Sisoy stood for a while and yawned: “O Lord, forgive me, a sinner.”
“At Yerakin’s today they burned electricity,” he said. “I doan like it!”
Father Sisoy was old, lean, bent, always displeased with something, and his eyes were angry, protruding, like a crayfish’s.
“Doan like it!” he said, going out. “Doan like it, God help ‘em all!”
II
The next day, Palm Sunday, the bishop served the liturgy in the town cathedral, then visited the diocesan bishop, visited a certain very sick old general’s widow, and finally went home. Between one and two o’clock he had dinner with two dear guests: his old mother and his niece Katya, a girl of about eight. All through dinner the spring sun looked through the window from outside, shining merrily on the white tablecloth and in Katya’s red hair. Through the double windows one could hear the noise of rooks in the garden and the singing of starlings.
“It’s nine years since we saw each other,” the old woman said, “but yesterday in the convent, when I looked at you—Lord! You haven’t changed a bit, only you’ve lost weight, and your beard has grown longer. Ah, Queen of Heaven, Holy Mother! And yesterday during the vigil, nobody could help themselves, everybody wept. Looking at you, I suddenly wept, too—though why, I don’t know. It’s God’s holy will!”
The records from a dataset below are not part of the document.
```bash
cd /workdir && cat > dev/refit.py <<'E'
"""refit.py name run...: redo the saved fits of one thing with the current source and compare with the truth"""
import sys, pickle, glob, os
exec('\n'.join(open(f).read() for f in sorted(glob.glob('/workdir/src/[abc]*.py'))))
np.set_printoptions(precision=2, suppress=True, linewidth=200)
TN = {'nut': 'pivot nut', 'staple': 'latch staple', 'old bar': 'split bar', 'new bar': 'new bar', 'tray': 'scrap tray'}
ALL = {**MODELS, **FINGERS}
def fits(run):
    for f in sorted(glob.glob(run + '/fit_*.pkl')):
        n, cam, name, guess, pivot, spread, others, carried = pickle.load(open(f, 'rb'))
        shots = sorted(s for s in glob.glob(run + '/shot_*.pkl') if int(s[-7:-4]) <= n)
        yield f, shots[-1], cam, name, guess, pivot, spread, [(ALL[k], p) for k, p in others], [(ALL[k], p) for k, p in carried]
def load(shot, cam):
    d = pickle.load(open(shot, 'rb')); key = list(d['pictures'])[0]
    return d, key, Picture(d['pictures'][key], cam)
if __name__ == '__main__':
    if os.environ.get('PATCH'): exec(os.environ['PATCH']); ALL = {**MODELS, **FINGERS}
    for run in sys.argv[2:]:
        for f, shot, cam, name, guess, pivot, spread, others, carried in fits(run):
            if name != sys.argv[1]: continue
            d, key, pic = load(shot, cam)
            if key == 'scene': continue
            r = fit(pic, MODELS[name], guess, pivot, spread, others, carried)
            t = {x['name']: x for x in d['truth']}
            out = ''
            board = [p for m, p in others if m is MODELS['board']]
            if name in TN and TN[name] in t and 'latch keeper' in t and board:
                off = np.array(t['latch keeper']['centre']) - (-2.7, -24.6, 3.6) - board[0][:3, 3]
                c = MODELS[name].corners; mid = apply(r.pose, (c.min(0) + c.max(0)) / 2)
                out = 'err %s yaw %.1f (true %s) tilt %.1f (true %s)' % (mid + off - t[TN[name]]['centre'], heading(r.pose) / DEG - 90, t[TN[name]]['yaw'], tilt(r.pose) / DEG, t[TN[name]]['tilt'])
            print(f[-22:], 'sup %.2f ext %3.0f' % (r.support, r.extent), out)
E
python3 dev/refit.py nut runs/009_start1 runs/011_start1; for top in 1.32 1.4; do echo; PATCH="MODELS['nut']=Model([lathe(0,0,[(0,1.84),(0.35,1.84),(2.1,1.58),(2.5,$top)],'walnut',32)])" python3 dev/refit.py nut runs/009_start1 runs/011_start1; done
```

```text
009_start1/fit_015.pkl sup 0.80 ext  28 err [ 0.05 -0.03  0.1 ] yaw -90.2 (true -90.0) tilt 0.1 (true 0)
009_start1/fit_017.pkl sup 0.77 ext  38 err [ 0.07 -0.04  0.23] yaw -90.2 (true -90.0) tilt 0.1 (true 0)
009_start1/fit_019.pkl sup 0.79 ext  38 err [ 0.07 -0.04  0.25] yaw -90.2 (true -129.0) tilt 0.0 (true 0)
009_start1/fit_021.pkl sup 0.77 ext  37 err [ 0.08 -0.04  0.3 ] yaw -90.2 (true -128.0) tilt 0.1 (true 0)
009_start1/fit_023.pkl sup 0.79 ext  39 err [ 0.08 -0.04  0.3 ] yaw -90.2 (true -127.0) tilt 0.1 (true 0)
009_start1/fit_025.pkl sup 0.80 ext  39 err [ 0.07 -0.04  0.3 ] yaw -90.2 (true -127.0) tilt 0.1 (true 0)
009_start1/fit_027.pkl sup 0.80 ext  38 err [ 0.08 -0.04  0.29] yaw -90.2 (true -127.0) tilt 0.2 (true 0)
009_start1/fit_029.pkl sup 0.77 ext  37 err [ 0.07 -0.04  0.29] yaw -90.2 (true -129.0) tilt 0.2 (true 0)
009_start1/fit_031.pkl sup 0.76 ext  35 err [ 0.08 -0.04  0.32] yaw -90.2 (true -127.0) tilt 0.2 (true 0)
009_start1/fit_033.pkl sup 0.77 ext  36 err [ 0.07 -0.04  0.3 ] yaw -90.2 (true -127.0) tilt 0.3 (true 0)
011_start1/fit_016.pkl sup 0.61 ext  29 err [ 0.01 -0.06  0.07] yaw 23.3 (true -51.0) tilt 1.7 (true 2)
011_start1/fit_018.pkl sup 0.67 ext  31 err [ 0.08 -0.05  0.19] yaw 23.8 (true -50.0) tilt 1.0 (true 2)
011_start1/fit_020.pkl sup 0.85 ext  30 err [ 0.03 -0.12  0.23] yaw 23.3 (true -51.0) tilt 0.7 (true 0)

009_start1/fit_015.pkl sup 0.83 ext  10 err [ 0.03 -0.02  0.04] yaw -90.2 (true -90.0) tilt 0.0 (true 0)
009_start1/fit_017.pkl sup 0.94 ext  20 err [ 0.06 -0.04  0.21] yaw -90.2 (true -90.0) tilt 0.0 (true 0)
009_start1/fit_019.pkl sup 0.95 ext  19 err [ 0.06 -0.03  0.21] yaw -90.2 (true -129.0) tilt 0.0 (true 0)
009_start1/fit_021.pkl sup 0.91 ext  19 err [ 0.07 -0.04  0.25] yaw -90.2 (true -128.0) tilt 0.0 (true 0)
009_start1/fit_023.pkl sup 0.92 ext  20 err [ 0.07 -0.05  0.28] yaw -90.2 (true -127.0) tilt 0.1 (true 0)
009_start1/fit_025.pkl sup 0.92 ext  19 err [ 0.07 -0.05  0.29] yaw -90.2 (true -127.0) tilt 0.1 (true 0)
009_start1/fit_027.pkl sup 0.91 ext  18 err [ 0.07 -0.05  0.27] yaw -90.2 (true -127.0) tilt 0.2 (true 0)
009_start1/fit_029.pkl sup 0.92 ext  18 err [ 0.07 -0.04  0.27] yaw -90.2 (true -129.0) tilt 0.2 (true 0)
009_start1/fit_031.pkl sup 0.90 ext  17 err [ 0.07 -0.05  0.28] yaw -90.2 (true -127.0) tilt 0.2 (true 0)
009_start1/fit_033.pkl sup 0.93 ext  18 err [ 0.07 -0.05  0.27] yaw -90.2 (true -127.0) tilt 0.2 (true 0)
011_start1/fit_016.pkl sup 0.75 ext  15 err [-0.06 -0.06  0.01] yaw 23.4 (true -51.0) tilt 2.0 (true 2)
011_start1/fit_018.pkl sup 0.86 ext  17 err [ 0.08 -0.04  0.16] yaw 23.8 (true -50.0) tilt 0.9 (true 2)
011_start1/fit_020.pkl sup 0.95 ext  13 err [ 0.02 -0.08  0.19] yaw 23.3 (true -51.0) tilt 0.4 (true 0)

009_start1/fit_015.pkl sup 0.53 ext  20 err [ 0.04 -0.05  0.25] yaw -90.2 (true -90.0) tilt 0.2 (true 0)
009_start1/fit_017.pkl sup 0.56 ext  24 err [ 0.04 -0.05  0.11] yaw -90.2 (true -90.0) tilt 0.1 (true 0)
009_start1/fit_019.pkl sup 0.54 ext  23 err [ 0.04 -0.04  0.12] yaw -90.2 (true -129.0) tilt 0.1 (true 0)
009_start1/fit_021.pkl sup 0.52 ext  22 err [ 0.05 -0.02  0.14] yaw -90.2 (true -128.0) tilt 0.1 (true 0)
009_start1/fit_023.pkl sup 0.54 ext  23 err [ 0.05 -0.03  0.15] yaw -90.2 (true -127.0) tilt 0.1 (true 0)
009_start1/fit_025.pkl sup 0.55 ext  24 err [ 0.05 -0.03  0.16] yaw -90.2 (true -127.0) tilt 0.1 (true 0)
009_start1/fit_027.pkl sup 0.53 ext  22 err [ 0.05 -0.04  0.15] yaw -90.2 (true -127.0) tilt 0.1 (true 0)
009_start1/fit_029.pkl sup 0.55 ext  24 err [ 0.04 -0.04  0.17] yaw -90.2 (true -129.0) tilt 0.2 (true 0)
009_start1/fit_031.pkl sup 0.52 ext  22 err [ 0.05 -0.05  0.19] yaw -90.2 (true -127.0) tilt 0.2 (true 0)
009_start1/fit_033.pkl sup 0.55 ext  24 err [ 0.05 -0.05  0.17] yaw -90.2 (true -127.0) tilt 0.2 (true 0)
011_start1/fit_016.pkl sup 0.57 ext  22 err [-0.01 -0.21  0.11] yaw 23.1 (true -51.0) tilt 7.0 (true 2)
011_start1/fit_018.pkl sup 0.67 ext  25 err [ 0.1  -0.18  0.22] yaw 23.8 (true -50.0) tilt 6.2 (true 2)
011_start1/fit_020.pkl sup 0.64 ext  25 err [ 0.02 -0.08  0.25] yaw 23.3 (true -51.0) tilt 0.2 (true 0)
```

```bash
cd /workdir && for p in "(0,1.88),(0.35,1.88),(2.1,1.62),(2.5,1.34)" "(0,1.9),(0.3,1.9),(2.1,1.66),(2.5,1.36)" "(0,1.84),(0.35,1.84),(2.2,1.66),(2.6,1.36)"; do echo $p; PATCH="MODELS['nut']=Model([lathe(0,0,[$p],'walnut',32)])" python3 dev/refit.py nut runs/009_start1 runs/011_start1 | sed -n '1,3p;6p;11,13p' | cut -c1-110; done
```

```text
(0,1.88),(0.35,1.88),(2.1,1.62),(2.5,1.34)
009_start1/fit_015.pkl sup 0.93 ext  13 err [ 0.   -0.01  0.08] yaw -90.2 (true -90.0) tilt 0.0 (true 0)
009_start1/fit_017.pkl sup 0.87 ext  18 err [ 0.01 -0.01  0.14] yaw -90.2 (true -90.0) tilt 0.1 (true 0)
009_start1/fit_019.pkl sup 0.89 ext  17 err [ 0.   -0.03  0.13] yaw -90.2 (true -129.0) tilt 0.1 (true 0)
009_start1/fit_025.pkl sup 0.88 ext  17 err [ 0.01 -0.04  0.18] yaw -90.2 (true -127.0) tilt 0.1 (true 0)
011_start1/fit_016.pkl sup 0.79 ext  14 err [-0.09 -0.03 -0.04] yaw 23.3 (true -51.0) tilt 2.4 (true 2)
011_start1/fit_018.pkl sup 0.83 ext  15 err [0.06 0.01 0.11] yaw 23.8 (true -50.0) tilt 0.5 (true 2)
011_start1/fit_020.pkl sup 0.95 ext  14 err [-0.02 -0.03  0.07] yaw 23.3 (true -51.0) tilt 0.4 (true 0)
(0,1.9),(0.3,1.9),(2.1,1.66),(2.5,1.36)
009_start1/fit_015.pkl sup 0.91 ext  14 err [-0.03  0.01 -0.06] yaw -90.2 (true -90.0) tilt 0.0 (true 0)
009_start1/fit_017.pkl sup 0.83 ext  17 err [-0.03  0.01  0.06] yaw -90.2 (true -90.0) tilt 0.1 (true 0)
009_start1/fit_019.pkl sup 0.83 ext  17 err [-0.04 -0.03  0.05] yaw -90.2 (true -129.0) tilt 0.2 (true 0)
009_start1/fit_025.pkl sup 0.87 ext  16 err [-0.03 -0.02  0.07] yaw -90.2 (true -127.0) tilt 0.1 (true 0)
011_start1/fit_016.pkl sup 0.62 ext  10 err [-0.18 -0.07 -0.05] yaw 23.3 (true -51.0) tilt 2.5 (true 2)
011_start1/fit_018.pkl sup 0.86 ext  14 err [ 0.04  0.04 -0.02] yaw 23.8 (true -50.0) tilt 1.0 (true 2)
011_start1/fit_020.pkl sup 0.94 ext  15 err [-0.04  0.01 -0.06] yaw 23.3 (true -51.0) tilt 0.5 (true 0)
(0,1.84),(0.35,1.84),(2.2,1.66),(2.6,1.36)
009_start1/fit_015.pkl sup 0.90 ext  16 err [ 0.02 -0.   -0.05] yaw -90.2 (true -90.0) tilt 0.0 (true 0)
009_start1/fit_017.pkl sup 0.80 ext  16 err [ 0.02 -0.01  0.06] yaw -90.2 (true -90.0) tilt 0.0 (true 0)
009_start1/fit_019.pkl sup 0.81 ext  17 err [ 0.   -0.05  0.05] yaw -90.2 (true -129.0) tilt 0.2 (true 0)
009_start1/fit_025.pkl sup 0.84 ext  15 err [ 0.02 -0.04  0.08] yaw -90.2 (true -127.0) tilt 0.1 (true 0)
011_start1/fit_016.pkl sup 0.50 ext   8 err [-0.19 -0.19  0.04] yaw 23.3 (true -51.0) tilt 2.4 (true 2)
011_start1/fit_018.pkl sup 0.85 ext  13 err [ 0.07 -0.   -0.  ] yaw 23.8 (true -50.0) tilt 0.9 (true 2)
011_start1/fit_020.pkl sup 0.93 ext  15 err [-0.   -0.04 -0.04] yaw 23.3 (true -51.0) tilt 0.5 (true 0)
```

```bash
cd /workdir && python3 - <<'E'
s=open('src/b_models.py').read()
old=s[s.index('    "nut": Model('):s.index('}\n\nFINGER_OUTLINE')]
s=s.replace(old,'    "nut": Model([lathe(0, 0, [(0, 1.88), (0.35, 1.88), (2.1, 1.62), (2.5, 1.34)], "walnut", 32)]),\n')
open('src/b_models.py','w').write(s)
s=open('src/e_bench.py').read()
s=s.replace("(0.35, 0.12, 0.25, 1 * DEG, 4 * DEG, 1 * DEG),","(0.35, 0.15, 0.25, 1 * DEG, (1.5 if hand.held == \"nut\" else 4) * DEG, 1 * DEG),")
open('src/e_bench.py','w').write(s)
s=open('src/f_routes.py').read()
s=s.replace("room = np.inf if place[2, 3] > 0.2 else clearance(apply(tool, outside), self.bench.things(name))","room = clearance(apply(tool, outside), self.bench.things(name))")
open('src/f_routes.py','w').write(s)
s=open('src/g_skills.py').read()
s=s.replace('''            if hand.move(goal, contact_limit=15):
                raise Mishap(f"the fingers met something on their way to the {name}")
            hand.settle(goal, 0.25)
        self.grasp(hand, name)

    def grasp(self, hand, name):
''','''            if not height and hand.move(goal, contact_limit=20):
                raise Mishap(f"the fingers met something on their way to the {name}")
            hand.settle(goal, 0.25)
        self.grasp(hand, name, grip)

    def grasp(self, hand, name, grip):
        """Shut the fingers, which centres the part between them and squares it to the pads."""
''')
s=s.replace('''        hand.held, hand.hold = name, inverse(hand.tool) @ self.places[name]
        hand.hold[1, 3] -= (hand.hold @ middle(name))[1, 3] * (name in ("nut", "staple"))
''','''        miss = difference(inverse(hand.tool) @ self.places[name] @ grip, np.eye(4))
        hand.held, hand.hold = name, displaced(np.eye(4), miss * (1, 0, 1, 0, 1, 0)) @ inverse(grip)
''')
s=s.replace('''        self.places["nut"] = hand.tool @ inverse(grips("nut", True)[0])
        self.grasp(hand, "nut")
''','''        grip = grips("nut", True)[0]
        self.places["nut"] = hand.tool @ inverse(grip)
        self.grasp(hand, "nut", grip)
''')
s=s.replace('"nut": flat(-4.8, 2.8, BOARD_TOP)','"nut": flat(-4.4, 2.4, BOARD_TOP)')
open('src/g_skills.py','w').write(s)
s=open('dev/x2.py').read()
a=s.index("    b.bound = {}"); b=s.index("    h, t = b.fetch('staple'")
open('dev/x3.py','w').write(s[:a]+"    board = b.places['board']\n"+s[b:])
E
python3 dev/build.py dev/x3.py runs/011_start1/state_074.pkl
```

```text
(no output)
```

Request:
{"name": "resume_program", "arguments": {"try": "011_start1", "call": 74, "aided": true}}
And, in spite of the tenderness with which she said it, she was clearly embarrassed, as if she did not know whether to address him formally or informally, to laugh or not, and seemed to feel more like a deacon’s widow than his mother. But Katya gazed without blinking at her uncle, the bishop, as if trying to figure out what sort of man he was. Her hair rose from under the comb and velvet ribbon and stood out like a halo, her nose was turned up, her eyes were sly. Before sitting down to dinner she had broken a tea glass, and now her grandmother, as she talked, kept moving glasses and cups away from her. The bishop listened to his mother and remembered how, many years ago, she used to take him and his brothers and sisters to visit relatives whom she considered wealthy; she was solicitous for her children then, and for her grandchildren now, and so she had brought Katya …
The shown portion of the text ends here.